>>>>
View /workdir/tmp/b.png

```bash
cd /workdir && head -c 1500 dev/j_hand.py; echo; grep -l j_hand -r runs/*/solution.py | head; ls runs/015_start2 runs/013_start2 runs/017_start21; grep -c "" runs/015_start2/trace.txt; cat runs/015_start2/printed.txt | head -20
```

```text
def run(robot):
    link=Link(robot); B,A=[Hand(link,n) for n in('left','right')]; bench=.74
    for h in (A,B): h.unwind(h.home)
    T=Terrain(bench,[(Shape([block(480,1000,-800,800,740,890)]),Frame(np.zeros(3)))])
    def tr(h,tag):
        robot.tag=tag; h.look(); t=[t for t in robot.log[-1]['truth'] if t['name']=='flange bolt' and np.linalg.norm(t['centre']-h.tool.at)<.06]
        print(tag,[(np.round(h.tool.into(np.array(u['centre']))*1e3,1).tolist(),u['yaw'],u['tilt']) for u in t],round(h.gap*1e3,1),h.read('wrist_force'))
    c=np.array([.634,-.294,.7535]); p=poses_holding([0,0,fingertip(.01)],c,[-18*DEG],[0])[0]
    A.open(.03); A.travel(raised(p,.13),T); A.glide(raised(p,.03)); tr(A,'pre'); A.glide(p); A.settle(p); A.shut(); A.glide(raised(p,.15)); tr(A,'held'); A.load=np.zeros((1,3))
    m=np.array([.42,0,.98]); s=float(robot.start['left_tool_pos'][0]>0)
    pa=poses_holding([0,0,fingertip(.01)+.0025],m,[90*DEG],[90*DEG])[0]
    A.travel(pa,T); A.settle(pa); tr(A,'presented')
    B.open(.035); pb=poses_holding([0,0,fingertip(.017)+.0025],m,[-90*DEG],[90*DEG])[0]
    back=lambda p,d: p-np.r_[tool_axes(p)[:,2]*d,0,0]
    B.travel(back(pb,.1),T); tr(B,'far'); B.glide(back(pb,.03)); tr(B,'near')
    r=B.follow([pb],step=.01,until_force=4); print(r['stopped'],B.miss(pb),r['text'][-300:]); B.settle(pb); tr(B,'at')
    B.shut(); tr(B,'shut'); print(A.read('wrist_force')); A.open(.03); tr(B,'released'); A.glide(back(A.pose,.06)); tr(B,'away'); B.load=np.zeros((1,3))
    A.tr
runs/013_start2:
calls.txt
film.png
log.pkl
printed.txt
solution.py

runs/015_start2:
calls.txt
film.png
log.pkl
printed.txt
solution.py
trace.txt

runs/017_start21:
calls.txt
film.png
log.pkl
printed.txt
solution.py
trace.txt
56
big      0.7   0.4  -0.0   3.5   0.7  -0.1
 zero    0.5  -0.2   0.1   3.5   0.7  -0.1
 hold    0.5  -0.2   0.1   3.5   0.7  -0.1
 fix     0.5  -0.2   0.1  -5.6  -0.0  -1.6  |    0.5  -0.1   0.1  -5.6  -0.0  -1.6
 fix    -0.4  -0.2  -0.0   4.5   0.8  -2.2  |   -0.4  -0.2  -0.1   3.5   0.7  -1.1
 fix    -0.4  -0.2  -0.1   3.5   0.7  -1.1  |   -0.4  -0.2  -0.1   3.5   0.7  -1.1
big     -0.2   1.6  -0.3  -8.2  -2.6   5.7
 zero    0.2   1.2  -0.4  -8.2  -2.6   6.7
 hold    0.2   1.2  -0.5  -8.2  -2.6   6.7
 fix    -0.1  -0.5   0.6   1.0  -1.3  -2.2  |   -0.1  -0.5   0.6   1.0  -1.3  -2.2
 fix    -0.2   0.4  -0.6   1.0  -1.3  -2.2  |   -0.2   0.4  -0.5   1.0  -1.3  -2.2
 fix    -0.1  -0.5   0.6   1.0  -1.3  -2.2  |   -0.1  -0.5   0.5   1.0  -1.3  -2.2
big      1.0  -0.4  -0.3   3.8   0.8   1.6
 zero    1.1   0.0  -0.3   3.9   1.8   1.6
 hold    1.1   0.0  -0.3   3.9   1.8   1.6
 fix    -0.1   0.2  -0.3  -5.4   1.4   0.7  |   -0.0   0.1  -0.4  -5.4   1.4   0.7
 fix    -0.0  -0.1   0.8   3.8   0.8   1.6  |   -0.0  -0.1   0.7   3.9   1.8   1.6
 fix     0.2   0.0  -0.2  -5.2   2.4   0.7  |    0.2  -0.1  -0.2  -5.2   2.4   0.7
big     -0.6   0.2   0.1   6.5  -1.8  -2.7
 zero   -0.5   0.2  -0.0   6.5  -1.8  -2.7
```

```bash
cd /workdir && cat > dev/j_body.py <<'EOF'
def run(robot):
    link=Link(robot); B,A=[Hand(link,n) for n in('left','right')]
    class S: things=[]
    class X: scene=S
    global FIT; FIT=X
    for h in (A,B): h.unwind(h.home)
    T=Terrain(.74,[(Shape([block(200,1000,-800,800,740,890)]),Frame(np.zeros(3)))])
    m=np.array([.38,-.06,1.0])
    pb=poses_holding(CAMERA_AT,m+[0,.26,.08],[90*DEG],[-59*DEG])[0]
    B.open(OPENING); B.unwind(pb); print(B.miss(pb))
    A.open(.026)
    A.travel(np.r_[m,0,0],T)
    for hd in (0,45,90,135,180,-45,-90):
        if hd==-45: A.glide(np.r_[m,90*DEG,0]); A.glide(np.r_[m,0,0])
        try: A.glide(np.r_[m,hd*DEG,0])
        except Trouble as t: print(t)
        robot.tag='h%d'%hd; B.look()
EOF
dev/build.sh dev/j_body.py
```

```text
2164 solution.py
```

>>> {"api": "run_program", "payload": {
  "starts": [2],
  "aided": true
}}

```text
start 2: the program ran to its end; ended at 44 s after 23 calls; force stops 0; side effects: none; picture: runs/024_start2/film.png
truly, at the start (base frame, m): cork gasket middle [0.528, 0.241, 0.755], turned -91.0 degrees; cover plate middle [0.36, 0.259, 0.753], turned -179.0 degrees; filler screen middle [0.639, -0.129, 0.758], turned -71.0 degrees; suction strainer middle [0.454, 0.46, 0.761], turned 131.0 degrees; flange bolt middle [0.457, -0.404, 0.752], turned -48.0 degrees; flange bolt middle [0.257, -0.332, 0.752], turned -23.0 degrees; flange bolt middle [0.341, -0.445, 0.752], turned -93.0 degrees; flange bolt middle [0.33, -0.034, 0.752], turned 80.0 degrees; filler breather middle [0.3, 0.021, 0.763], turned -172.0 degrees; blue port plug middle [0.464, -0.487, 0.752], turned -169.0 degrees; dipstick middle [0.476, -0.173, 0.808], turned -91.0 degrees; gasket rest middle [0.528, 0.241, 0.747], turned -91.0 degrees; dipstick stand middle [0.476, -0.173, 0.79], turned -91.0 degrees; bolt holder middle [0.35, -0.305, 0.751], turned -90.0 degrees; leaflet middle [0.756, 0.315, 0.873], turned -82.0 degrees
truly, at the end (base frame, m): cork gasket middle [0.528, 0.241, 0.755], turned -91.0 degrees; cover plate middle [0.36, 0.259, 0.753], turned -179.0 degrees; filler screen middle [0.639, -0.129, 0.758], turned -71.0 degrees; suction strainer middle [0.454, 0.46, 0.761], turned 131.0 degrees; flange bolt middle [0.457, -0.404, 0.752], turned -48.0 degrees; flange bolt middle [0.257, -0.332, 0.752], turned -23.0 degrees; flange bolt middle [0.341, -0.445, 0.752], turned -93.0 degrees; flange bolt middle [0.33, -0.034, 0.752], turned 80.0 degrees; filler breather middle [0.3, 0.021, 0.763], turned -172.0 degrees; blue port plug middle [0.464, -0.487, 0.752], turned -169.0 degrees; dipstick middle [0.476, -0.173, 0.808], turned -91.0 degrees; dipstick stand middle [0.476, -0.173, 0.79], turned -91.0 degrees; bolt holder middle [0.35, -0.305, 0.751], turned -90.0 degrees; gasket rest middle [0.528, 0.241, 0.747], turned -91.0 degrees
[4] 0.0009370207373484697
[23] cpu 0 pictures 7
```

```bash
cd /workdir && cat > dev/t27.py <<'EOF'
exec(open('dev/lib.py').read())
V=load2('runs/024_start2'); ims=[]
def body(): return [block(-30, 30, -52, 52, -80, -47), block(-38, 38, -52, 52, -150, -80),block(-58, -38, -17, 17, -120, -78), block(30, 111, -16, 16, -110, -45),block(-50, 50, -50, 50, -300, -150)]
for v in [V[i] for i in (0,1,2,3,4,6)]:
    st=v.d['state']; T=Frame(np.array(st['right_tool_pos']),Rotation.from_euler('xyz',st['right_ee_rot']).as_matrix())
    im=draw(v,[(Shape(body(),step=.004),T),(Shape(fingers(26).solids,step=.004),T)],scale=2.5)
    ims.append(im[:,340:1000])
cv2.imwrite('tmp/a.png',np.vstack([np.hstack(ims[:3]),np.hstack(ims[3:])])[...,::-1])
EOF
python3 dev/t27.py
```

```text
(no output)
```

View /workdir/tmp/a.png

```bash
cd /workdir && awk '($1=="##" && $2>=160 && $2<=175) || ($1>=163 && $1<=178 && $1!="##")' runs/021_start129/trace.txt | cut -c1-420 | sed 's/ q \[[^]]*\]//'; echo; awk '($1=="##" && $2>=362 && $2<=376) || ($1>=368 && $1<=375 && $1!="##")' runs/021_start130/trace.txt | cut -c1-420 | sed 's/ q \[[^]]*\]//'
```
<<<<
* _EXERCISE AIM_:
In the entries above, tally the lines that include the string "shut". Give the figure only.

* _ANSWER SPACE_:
2